Parte deles se volta para a compreensão da cidade, do espaço público do encontro, do conflito, do entendimento de si e do outro. Os lugares percorridos a pé, de ônibus e pelos fios da memória, unindo o tempo - o fio condutor do jornalismo - e o espaço. Textos também ancorados nas mudanças de estação, nos ciclos dia/noite, na relação memória/história. Exemplos desses líricos sobre Florianópolis, João Pinheiro, Uruguaiana, Caxias do Sul, São Borja, lugares onde Elaine morou, aparecem em textos como “O ônibus das 17:15” e “Os caminhos do Campeche”:

Na volta para casa, em meio às veredas, acompanham as curruíras, as cambacicas, as currecas, os coleirinhas, os canários da telha, os ferreirinhas, as rolinhas. Gritam os grilos, relincha um cavalo e, antes mesmo que a noite estenda seu manto escuro, já se pode vislumbrar os vaga-lumes, vagalumeando sob nossas cabeças, com as luzinhas verdes a piscar. É um assombro de beleza que só termina ao se chegar em casa, quando as corujas esperam no muro, virando as cabeças e fazendo arrulhos de boas vindas. É abrir o portão e se deixar envolver pelos gatos que se enroscam nas pernas e pelos homens que são a razão do meu viver. Viver no Campeche é caminhar na beleza.

Em “Por aí, esperando a faísca...”, a autora deixa explícita essa relação com o ser ancorado onde passa, dono do plano, das lonjuras, do horizonte:

Aprendi com Walter Benjamin a andar pela minha cidade feito um viajante, com os olhos procurando ver o que sempre ali esteve, mas de um jeito diferente. Olhos de assombramento, de quem não naturaliza as coisas, de quem está frequentemente admirando o cotidiano, seja para celebrar ou denunciar.

Olhar de jornalista a fazer a ligação lugar-mundo, a levar quem lê a compreender a injustiça na divisão do espaço e do tempo, a justiça da luta para que todos possam experienciar em plenitude esse fluir. O mestre Antônio Olinto diz no seu “Jornalismo e Literatura”: “O jornalista luta pelo esclarecimento de todos. Vai ao fundo mesmo das coisas, descobre a beleza de cada madrugada, a revolta de todos os fracassados, o amor de um adolescente, o silêncio do quarto de um morto, o brilho de uma onda contra o sol. Descobre apenas o que está aí, diante dos olhos de todo mundo, mas que pouca gente vê. Sua luta é um descerrar, um abrir de cortinas, para que seu companheiro, o homem de cada dia, veja o que está sob as aparências casuais da paisagem”.

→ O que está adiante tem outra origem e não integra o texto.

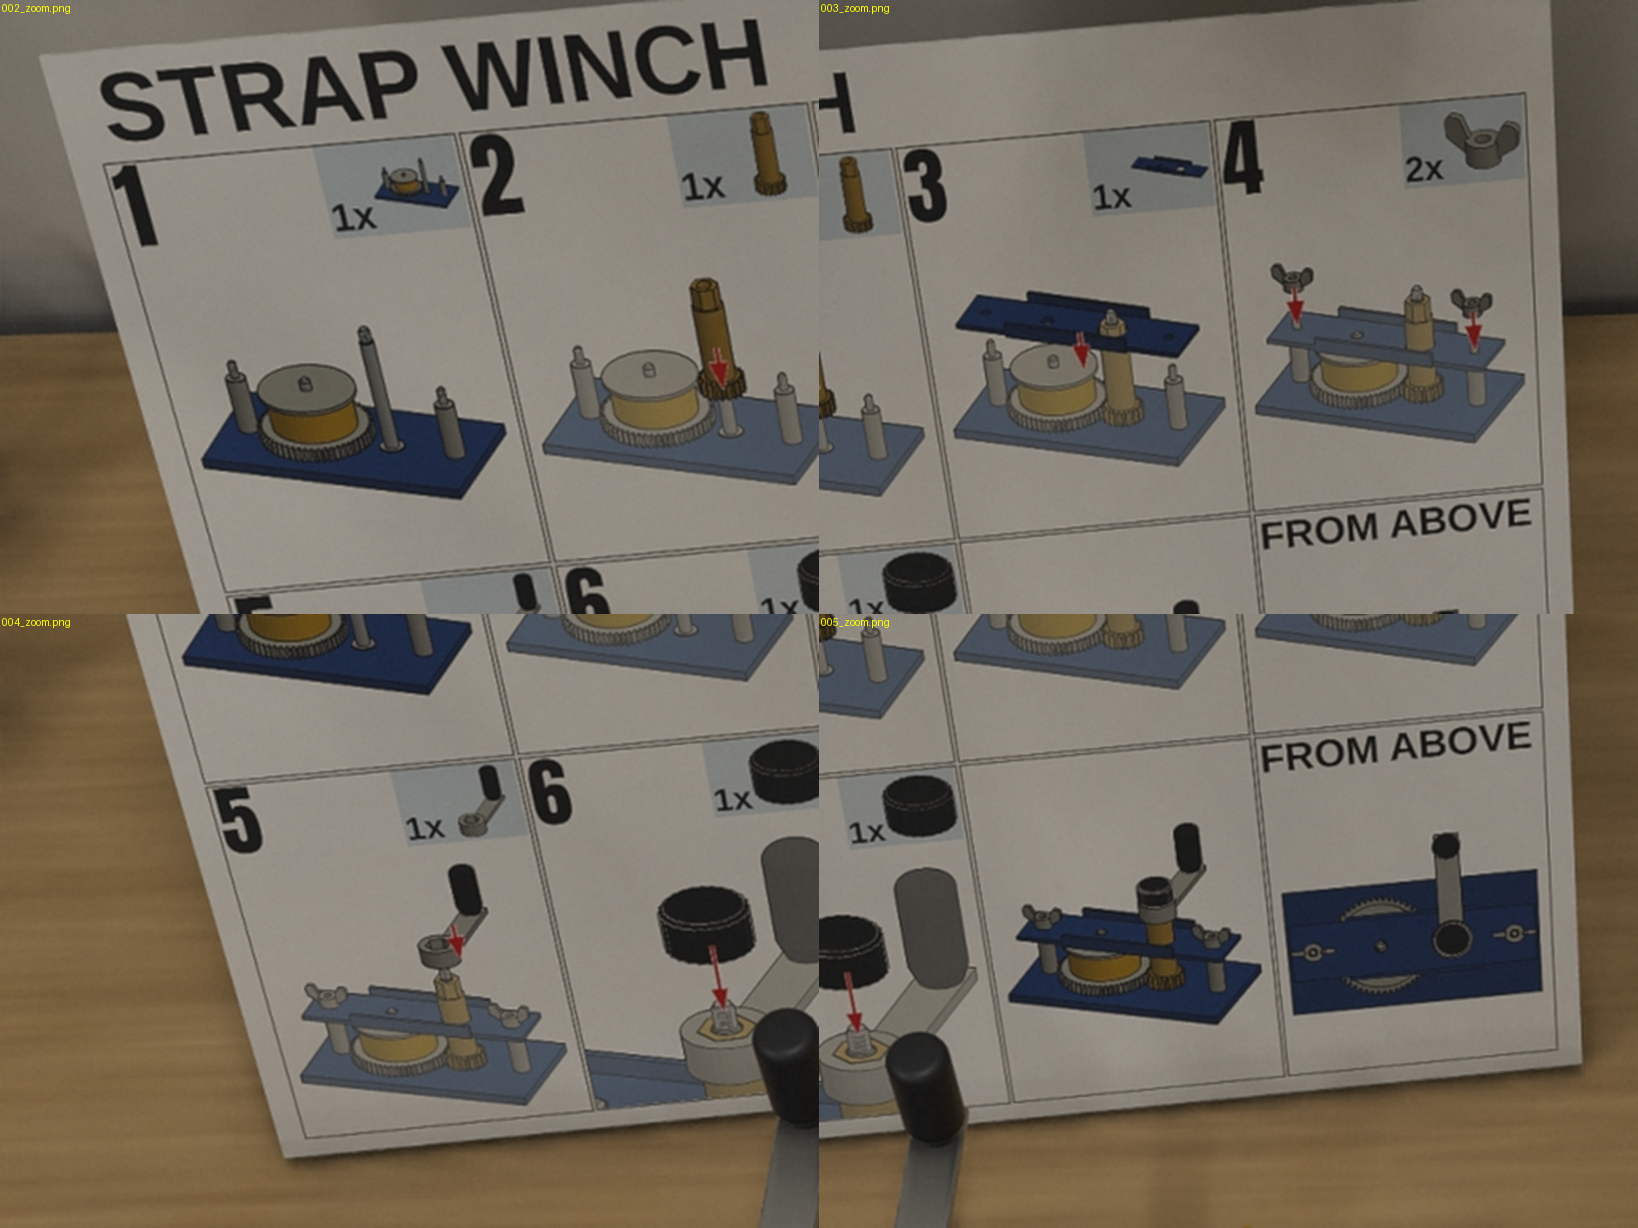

No texto “E ele distribuiu a água e o queijo!” o leitor conhece Sebastião, o homem que apareceu na estrada para saciar os famintos e nada cobrou. Era socialista talvez sem o saber: “Ninguém disse nada, mas dava para sentir que todo mundo naquele veículo havia sido tocado pelo amor”.  Em “Uma sombra em rebelião”, a autora encontra a outra em si mesma, na sombra que se movimenta à revelia do corpo que a produz: “Então, no meio da noite clara, na companhia dos vagalumes, nenhum som se fez. Minha sombra calada ficou e seguiu ordeira, do meu lado, pouca coisa atrás”.


Nesses tempos de debate sobre os impactos da internet e das redes sociais na teoria e prática do jornalismo, essa coletânea expressa em palavras essa capacidade do artista “de sentir sentimentos estranhamente verdadeiros e de transmitir sentimentos estranhamente verdadeiros”, como diz Antônio Olinto no seu “Jornalismo e Literatura”. Elaine cita em mais de uma crônica o dizer dos índios navajos que é a essência de suas existências: “viver é caminhar na beleza”. Nessa coletânea, também a escrita caminha na beleza, livre do rebanho dos discursos gastos, em sua estranhamente verdadeira capacidade de empalavrar a realidade.